Śledztwo ws. policyjnego systemu akustycznego LRAD zostało umorzone - dowiedział się reporter RMF FM Krzysztof Zasada. Warszawska prokuratura badała kupienie przez KGP nowoczesnych głośników, które mogą służyć m.in. do rozpraszania demonstracji. Okazało się jednak, że polskie prawo nie pozwala policji na wykorzystanie wszystkich funkcji urządzeń. Decyzję śledczych o umorzeniu śledztwa zaskarżyła już Najwyższa Izba Kontroli.
Podstawą wszczęcia śledztwa był właśnie raport NIK-u. Zdaniem Izby, zakup za prawie milion złotych supernowoczesnych urządzeń, których funkcji nie można w pełni wykorzystać, był niegospodarny. Prokuratorzy badali sprawę pod kątem przekroczenia przez policjantów uprawnień i niedopełnienia przez nich obowiązków w czasie przetargu.
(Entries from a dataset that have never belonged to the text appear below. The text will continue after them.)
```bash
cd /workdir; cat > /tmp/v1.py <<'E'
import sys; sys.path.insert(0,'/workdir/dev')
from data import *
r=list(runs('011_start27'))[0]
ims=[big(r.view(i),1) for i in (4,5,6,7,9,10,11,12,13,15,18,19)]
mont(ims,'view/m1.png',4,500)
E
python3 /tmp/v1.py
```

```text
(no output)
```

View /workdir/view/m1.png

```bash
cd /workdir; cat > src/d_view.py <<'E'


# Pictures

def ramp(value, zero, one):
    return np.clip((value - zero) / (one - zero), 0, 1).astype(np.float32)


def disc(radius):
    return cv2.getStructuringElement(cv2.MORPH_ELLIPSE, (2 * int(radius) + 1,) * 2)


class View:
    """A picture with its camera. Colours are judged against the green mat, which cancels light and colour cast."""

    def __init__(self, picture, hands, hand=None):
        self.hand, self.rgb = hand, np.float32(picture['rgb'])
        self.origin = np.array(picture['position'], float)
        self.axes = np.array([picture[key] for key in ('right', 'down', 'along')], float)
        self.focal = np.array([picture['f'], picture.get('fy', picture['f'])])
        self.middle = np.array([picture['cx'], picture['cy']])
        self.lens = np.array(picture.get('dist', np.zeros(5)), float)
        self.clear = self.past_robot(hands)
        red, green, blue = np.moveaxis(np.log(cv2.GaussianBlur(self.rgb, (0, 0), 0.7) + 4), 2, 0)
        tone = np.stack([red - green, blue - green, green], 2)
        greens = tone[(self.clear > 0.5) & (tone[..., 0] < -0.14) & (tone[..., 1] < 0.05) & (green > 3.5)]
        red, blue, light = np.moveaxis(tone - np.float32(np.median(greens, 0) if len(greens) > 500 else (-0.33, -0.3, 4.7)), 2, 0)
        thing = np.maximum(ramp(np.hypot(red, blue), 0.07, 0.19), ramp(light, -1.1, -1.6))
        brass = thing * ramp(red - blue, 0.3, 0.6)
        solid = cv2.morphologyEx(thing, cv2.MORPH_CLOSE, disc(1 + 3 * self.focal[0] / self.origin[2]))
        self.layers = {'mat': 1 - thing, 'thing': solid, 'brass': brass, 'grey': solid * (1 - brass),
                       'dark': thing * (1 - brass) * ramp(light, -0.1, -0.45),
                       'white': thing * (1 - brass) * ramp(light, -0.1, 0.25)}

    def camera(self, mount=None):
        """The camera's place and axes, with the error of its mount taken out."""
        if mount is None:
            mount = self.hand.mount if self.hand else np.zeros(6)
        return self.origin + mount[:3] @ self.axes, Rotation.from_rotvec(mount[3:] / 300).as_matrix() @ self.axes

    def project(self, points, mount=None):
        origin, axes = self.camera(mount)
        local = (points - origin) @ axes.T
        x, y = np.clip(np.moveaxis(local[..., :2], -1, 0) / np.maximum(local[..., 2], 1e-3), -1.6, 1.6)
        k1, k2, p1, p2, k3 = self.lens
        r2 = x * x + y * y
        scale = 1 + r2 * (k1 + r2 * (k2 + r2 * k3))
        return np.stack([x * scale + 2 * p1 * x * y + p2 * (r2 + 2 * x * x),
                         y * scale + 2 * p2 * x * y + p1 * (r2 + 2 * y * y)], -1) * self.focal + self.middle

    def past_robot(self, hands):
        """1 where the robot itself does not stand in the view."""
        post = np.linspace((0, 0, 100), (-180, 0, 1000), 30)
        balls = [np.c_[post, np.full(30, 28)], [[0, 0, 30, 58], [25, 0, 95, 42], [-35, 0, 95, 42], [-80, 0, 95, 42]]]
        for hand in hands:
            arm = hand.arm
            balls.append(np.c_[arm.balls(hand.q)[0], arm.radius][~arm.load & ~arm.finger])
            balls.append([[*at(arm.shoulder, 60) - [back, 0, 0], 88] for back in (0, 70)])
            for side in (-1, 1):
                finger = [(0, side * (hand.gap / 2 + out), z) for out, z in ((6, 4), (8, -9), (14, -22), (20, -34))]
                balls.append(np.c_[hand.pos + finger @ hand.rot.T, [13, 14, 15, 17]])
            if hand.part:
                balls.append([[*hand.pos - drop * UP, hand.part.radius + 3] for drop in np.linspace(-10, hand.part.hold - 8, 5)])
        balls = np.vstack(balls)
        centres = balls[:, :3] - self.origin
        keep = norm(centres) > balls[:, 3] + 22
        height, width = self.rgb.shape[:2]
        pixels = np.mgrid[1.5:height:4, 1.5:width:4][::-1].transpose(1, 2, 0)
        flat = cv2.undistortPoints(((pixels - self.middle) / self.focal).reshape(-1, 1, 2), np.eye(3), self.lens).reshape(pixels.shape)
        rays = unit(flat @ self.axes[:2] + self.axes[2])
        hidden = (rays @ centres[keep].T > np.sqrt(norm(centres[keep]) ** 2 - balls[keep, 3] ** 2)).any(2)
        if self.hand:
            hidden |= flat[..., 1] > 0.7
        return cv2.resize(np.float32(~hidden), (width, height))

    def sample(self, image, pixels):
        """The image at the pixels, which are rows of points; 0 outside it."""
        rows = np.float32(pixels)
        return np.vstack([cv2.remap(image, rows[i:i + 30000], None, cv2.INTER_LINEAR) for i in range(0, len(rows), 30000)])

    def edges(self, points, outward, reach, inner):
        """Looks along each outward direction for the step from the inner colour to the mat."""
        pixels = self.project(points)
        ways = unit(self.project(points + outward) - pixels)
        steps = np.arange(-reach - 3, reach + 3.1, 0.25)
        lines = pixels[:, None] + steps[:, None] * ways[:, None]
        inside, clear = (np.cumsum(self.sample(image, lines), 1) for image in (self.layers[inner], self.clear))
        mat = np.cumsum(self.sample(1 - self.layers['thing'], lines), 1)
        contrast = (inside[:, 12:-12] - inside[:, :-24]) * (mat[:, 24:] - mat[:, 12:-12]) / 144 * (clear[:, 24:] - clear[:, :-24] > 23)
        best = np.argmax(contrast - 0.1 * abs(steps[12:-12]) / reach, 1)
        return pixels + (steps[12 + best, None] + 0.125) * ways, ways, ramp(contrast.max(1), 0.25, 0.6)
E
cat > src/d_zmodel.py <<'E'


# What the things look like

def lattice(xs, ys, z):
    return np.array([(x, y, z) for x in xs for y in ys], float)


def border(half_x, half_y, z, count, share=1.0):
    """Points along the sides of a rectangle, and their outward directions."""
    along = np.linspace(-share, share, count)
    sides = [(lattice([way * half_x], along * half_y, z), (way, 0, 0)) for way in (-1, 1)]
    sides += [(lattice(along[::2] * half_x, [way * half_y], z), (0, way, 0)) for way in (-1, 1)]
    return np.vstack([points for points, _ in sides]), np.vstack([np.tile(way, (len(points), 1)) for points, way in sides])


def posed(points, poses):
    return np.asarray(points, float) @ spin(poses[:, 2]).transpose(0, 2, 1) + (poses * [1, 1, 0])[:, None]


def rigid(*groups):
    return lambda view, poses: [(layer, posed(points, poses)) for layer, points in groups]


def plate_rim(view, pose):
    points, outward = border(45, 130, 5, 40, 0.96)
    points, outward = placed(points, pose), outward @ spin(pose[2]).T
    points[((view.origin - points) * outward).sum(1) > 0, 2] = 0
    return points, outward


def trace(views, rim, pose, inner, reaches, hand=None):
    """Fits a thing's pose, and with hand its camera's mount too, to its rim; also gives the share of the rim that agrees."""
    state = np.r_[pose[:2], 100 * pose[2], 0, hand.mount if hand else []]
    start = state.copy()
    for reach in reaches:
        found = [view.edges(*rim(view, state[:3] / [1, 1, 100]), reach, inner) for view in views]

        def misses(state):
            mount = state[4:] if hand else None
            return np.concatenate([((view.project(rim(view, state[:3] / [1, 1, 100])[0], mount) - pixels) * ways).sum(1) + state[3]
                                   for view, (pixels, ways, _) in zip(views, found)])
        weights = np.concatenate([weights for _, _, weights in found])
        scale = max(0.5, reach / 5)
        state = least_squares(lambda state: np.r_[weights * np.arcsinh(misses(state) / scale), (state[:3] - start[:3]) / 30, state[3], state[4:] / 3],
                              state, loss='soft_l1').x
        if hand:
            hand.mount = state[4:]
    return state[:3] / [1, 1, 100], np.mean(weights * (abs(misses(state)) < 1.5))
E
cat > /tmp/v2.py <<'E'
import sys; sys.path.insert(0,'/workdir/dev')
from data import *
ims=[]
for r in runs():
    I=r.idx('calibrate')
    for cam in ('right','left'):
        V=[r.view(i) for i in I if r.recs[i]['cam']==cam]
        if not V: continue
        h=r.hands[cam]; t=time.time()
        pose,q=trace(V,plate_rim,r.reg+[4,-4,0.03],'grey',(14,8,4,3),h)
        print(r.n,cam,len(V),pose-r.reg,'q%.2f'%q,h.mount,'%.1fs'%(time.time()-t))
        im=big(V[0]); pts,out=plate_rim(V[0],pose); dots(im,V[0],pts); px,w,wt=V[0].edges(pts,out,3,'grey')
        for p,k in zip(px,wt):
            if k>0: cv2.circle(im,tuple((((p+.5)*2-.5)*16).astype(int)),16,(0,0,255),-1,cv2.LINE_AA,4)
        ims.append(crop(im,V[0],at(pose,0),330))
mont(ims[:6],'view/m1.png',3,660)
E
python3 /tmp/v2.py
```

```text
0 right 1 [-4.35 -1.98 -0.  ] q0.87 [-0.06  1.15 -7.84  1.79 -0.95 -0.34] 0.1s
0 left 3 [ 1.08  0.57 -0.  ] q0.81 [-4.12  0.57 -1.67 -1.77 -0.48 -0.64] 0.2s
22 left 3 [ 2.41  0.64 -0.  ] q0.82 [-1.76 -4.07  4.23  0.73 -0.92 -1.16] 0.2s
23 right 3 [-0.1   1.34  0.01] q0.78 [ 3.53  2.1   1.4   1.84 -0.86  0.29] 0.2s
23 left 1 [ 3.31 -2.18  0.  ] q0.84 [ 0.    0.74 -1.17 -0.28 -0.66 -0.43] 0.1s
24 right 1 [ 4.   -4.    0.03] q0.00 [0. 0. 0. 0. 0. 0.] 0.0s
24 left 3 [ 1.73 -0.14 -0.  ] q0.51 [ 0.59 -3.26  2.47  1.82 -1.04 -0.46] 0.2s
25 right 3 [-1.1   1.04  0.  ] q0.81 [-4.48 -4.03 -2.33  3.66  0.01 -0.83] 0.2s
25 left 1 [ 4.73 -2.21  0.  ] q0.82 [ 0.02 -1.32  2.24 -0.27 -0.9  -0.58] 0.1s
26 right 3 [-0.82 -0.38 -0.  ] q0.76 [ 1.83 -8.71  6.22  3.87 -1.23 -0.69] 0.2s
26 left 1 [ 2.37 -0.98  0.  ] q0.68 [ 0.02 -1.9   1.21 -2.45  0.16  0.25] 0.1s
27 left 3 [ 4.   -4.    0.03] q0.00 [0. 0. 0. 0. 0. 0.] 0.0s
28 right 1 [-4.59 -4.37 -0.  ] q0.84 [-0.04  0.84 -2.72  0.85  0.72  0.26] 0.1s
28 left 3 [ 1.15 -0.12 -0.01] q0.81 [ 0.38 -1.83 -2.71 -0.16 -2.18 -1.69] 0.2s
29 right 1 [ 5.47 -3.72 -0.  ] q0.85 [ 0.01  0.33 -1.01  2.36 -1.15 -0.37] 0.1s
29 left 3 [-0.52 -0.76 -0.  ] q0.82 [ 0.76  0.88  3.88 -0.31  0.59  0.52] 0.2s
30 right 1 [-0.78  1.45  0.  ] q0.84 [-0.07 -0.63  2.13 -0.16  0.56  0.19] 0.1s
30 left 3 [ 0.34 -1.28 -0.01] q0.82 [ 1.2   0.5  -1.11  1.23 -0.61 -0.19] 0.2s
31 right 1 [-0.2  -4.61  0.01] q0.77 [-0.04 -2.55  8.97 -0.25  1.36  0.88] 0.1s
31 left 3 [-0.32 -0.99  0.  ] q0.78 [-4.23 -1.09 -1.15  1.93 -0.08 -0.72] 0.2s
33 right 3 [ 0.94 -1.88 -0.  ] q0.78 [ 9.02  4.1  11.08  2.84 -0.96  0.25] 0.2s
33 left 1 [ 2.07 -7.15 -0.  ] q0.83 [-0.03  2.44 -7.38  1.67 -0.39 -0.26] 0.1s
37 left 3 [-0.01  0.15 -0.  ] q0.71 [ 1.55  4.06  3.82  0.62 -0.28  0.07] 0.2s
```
Ostatecznie jednak nie doszukali się w działaniach funkcjonariuszy KGP przestępstwa.
Ci ostatni tłumaczyli, że system nigdy nie miał być wykorzystywany przeciwko agresywnym demonstrantom. Przekonywali, że prawie milion złotych wydano po prostu na 6 urządzeń nagłaśniających do przekazywania komunikatów podczas demonstracji.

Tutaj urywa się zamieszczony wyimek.